Uma forma de diminuir essa problemática seria estabelecer marcos referenciais para o funcionamento e participação dos membros. Estabelecendo mecanismos de convivência, a partir do delineamento da hierarquia, regulação da decisão e definição formal de liderança, favorecer-se-ia o alcance dos objetivos de aprendizagem em redes interorganizacionais. De maneira crítica, pode-se avaliar essa noção como um retrocesso à ideia de controle, já que a premissa inicial das redes pressupunha maior organicidade e flexibilidade. Por outro lado, esses mesmos mecanismos favoreceriam a diminuição de comportamentos oportunistas. Na literatura sobre redes no campo científico, a ideia de "comunidades epistêmicas" vai ao encontro dessa noção, com o estabelecimento de redes formalmente reguladas e com objetivos delineados institucionalmente (KNORR-CETINA, 1999).
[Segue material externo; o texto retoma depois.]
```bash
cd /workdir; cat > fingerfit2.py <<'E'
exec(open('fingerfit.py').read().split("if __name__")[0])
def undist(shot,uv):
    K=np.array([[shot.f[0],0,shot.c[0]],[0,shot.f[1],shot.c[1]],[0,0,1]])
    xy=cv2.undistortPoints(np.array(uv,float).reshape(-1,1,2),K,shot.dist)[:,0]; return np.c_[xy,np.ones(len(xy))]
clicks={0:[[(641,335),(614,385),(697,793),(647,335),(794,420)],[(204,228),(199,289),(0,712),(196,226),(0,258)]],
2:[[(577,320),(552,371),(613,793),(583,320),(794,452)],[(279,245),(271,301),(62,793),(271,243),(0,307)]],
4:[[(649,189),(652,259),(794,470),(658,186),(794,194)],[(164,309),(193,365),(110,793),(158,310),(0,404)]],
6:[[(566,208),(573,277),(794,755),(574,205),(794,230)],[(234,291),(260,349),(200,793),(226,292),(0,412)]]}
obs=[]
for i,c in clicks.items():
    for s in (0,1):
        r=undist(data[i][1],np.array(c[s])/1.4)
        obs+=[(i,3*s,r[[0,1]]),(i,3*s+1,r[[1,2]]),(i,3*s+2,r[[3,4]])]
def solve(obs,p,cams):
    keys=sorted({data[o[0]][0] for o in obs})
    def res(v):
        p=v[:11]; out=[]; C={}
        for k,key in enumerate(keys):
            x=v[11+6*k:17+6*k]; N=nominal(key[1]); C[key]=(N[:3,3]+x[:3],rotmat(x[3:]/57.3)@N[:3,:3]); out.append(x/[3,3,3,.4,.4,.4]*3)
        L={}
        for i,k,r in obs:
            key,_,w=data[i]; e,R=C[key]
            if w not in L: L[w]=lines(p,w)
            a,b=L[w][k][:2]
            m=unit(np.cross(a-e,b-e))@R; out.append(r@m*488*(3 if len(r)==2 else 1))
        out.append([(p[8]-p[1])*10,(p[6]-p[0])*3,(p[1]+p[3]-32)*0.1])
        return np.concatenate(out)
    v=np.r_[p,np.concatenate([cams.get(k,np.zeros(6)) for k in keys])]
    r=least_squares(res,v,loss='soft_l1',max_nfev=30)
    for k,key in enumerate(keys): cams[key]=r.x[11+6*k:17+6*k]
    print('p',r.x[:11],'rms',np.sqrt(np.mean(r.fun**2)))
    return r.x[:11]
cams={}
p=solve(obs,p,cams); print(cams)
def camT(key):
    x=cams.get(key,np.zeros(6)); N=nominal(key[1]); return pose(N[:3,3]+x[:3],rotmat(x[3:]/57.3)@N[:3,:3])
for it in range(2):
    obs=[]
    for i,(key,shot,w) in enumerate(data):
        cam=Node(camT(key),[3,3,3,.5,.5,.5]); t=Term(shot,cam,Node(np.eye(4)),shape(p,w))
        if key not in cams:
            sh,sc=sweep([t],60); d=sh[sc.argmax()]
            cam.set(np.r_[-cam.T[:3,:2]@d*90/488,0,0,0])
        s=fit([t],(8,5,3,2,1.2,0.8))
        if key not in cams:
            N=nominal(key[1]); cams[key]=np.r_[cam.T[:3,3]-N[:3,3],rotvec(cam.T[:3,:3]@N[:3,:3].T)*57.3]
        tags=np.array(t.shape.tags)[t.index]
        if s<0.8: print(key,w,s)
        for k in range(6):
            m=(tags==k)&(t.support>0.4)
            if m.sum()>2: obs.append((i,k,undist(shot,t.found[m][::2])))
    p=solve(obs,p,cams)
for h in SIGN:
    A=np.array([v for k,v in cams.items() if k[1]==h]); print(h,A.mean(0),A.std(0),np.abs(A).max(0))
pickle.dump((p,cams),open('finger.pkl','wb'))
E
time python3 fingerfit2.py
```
Powell e Brantley (1992) realizaram na década de 1990 um estudo específico sobre comunidades epistêmicas no campo da biotecnologia (embora não utilizassem essa nomenclatura na época, a descrição dos acordos estabelecidos permite pressupor as comunidades epistêmicas). Segundo os autores, o desenvolvimento da aprendizagem nesse campo é caracterizado por meio de arranjos organizacionais regulados formalmente. Caracteriza-se por serem processos complexos de cooperação, nos quais estão presentes relações e obrigações compartilhadas em um ambiente de competição entre os participantes. Os resultados dos estudos dos autores evidenciaram que pessoas e organizações em rede necessitam desenvolver duas competências centrais: a competência interna que as diferencie na produção e a competência de aprender a cooperar com outros parceiros sejam eles competidores ou não (universidades, institutos de pesquisa e indústrias no campo macro dos acordos; cientistas, pesquisadores e empresários no nível micro das relações).

A partir de tais referências, partiu-se do pressuposto de que a AO em uma rede interorganizacional poderia ser mais bem captada em uma comunidade epistêmica. Esse tipo de arranjo facilita a compreensão do processo, já que, entre suas premissas, está a produção de conhecimento delineada por um acordo formal com mecanismos e regras claramente descritos. A partir de uma visão crítica sobre a participação dos membros, evidencia-se a concepção do sentido da AO em tais comunidades.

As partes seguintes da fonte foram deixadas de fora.